I agree with AZ-Di, it's more about the quality of life issue. CRPS cannot (?) kill you directly, and allegedly does not impact your lifespan - BUT (oh the size of that but...) it can affect other parts of your body to the extent that they develop other issues that might lead to an earlier death.
While we're talking about this thorny and cheerful topic

there is the tag of CRPS being 'the suicide disease', simply because many sufferers are believed to eventually take their own life because they cannot deal with the condition any more and medical 'care' fails them completely. It doesn't show up on their death certificates as a factor.
To be honest it annoys me a lot. There would be a lot more knowledge and care taken of patients if when CRPS is a factor, it were actually named on the death certificate for sufferers. As far as I know, only a handful of cases have ever named CRPS as the cause of death. That just doesn't seem reasonable for a condition as cruel, complex and debilitating as this.
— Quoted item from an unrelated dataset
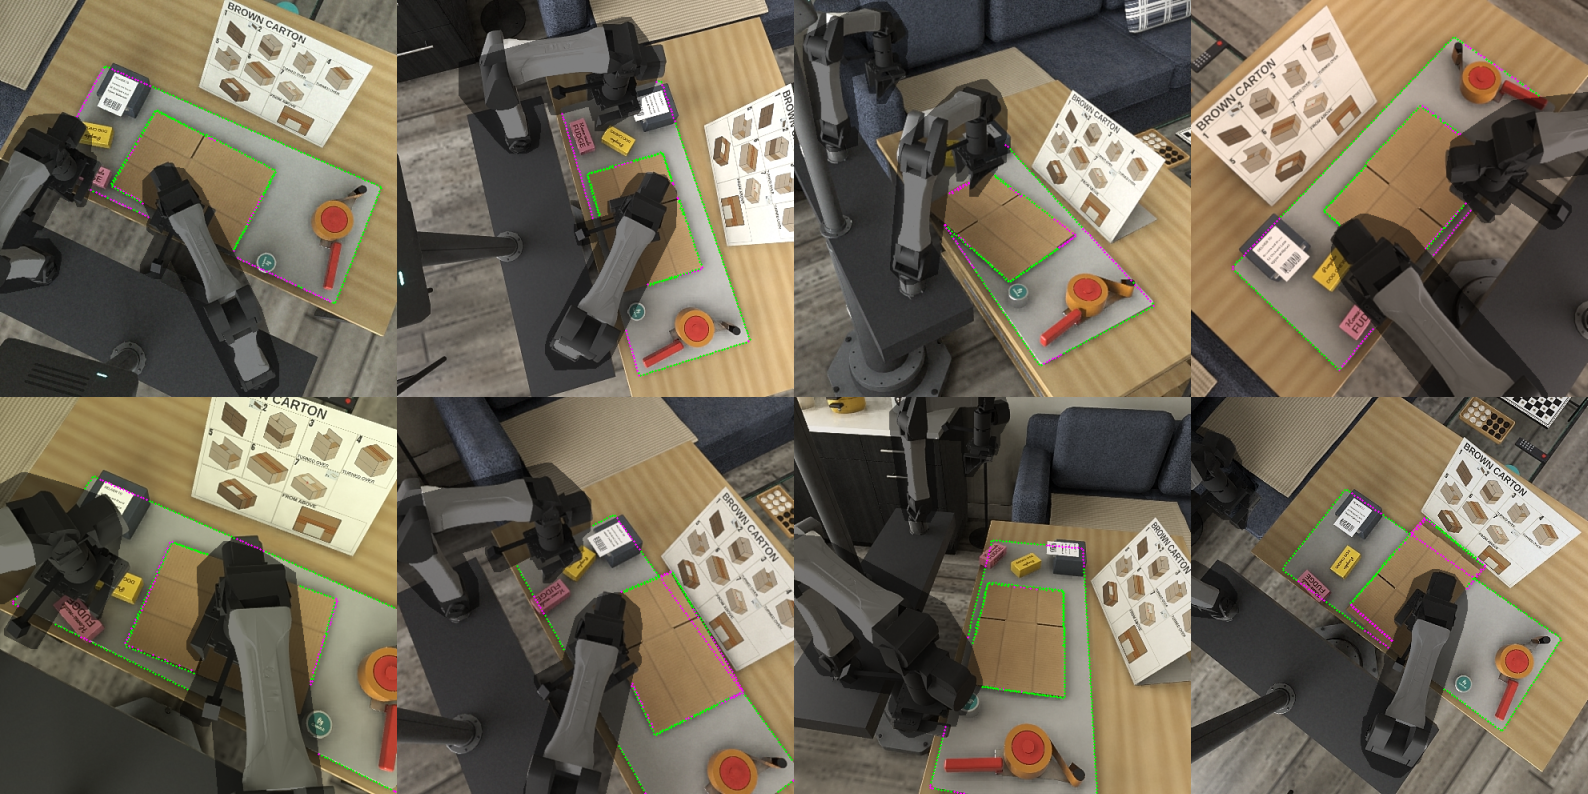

I suspect doctors aren't willing to put it down because - same old story - they just don't understand it. Much easier to put something more common.
Yes, I'm scared too. I bet we all are in a small secret part of ourselves. I have had the heart spasms and pain too, it completely freaks you out. A GP at my surgery brushed it off as me over-reacting (the same one who told me that she advises all patients, including those with a known cardiac condition, to wait for at least 15 mins into chest pain before panicking and calling an ambulance

), but the ambulance men and my pain doc (who were appalled at the GP's advice

) thought it was far more likely to be the CRPS affecting my heart tissue. I mean FFS, that is never going to be a thing you can just shrug your shoulders about!
Personally, if I got to the point where I had multiple CRPS locations, terrible untreatable pain, and too many other health problems to be able to live my life with any enjoyment at all, and was a complete burden to my family (however nice they're were about it), I think I'd probably seek a way out. And I'd hope people would try to understand. I'm seeing a private therapist at the moment, and it came up in conversation last week - she had excruciating pain from wrist surgery for two years and had her whole life changed, so she understands what long-term pain can do to you. Talking about something so scary and taboo in a matter-of-fact way is incredibly healing. She didn't say I was wrong, or bad or crazy to have thought about it when things were really bad (about a year into it), she said it was human and understandable, and who wouldn't want to end their pain if it got too much to bear... Somehow talking about it made it seem even further off, and less likely.
It's a terrible, painful subject. But it's real too, and sometimes I think talking about this stuff and knowing that those fears are shared by others, helps you to deal with it all better. You bunch of nutters on here do more for my sanity, strength of will and ability to cope than any counsellor I've seen so far!
I'm scared it will kill me, but to be honest I'm more scared sometimes that it won't. That the pain will just get worse and worse and worse until I am nothing but suffering, and unable to deal with it. That terrifies me more than death I think.
A brave topic Renee. Hope my comments haven't offended or upset anyone.